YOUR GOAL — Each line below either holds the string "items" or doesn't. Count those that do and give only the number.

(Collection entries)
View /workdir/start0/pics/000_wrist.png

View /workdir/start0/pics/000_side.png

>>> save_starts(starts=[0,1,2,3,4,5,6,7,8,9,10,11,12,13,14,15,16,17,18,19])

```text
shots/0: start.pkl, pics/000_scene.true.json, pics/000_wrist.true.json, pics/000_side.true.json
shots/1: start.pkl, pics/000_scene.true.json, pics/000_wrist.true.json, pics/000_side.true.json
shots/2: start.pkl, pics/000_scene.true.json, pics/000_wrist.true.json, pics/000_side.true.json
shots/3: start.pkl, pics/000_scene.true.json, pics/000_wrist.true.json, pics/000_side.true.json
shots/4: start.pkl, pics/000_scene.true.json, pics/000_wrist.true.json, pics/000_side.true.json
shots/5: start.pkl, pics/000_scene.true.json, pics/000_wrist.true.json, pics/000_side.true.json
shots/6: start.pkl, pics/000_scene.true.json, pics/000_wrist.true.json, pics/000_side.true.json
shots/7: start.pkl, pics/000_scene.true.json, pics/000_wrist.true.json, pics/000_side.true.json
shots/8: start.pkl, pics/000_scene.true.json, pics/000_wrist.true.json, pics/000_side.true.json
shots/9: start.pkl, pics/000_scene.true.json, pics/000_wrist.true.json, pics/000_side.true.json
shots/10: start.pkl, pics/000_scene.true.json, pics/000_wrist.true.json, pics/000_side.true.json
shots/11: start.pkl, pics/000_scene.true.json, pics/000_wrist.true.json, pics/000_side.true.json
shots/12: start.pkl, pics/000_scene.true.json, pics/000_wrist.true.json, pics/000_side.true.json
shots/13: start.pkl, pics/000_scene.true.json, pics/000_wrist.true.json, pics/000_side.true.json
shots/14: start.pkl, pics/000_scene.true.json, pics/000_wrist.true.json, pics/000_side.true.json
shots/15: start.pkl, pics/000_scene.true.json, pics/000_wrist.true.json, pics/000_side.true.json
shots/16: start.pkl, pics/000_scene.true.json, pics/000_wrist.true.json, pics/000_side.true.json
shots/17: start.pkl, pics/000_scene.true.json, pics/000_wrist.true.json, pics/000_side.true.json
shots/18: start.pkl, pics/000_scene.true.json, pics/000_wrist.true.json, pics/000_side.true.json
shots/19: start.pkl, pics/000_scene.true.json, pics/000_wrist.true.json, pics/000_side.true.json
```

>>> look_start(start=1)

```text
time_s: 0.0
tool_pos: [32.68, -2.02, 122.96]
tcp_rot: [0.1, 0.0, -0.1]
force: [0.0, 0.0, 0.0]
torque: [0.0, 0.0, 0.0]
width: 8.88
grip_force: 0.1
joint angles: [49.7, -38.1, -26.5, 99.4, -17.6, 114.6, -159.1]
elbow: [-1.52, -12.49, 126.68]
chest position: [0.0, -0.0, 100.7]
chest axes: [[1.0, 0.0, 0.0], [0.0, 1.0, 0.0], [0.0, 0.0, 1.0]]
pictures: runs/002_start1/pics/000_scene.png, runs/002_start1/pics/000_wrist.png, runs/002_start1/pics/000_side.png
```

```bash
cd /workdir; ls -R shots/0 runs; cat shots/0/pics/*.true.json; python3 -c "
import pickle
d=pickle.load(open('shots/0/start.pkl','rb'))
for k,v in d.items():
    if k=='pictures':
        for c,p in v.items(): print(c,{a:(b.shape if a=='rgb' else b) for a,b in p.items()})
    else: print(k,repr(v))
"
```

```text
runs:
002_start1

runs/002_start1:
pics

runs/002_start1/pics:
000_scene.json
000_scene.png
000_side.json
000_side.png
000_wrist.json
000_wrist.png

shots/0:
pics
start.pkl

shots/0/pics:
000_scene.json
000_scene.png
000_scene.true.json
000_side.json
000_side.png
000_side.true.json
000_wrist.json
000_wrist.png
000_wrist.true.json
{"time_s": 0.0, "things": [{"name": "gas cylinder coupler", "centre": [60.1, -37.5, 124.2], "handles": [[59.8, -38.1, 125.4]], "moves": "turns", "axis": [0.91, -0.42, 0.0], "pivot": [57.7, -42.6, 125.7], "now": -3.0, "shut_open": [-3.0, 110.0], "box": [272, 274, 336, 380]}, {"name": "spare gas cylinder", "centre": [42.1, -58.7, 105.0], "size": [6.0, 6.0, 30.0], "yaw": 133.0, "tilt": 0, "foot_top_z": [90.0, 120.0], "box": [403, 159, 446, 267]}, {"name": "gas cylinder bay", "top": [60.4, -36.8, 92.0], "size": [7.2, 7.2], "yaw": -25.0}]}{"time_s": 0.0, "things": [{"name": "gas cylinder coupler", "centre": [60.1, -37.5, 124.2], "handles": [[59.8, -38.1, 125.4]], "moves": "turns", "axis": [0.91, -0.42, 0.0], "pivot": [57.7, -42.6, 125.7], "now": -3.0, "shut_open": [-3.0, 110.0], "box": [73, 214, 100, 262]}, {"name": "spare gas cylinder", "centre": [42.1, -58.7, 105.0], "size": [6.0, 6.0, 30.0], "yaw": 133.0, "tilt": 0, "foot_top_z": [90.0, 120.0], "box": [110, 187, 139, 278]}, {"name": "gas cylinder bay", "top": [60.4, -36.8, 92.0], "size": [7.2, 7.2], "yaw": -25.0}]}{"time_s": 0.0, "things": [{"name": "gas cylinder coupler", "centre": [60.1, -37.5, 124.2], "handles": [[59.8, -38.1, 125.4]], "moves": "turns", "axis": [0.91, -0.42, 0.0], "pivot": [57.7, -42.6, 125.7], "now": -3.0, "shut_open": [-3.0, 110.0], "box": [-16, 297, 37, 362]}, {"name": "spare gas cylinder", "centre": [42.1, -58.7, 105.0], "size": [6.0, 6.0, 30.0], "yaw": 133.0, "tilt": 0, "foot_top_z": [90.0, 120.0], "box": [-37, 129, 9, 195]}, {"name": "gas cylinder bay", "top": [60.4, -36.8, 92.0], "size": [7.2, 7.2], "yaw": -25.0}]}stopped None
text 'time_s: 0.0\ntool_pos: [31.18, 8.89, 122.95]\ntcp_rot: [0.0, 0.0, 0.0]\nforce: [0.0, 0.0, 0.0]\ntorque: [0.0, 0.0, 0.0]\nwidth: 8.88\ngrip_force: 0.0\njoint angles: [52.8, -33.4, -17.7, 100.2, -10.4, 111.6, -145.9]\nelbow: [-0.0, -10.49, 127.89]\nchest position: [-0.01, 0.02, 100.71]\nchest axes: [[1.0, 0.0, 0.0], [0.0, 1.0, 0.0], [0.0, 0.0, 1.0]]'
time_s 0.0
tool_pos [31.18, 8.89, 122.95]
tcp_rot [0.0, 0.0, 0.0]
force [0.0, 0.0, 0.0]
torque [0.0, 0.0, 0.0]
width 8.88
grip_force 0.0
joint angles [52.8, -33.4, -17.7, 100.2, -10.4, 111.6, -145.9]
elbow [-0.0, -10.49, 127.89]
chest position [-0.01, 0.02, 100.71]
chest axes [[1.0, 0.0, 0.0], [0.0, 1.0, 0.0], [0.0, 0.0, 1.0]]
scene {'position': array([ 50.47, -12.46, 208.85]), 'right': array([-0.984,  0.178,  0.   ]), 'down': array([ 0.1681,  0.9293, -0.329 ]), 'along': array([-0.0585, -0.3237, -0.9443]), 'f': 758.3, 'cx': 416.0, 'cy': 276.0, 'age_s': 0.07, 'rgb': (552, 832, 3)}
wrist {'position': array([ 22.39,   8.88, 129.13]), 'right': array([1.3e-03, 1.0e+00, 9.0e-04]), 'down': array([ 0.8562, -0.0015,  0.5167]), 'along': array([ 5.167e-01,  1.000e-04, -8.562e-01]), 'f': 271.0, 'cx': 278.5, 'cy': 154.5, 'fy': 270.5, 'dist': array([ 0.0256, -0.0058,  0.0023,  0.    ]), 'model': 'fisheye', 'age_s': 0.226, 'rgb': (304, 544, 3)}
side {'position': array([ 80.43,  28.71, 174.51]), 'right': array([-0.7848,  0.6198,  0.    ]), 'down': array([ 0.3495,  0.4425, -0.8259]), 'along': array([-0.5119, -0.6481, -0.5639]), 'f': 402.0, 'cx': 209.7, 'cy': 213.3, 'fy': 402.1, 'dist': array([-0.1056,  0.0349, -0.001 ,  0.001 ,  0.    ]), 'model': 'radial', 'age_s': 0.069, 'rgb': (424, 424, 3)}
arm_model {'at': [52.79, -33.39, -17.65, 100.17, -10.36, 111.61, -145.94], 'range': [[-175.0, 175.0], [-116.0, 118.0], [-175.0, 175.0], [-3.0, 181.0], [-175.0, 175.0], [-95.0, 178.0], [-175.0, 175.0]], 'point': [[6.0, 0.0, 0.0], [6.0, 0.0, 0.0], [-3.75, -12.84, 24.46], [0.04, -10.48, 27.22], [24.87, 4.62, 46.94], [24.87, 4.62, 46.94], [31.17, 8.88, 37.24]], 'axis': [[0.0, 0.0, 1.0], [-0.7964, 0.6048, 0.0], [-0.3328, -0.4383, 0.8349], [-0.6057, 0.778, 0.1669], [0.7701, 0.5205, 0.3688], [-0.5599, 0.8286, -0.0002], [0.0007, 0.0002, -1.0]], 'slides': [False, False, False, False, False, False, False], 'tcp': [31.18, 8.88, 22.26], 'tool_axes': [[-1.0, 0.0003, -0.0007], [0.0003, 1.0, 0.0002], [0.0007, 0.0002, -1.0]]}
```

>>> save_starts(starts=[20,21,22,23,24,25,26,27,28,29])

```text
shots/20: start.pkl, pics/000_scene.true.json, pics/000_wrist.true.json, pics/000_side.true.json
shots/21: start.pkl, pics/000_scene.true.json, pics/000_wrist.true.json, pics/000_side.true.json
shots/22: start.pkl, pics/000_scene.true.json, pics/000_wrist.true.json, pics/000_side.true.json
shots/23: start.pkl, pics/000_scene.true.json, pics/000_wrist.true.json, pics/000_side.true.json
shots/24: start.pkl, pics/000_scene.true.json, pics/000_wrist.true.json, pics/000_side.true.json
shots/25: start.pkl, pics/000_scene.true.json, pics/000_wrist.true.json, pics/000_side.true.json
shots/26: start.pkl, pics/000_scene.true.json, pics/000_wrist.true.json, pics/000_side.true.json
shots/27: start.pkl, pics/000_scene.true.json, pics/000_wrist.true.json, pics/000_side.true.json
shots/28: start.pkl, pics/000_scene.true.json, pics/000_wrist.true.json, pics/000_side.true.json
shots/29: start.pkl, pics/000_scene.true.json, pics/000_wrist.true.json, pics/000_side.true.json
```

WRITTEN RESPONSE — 2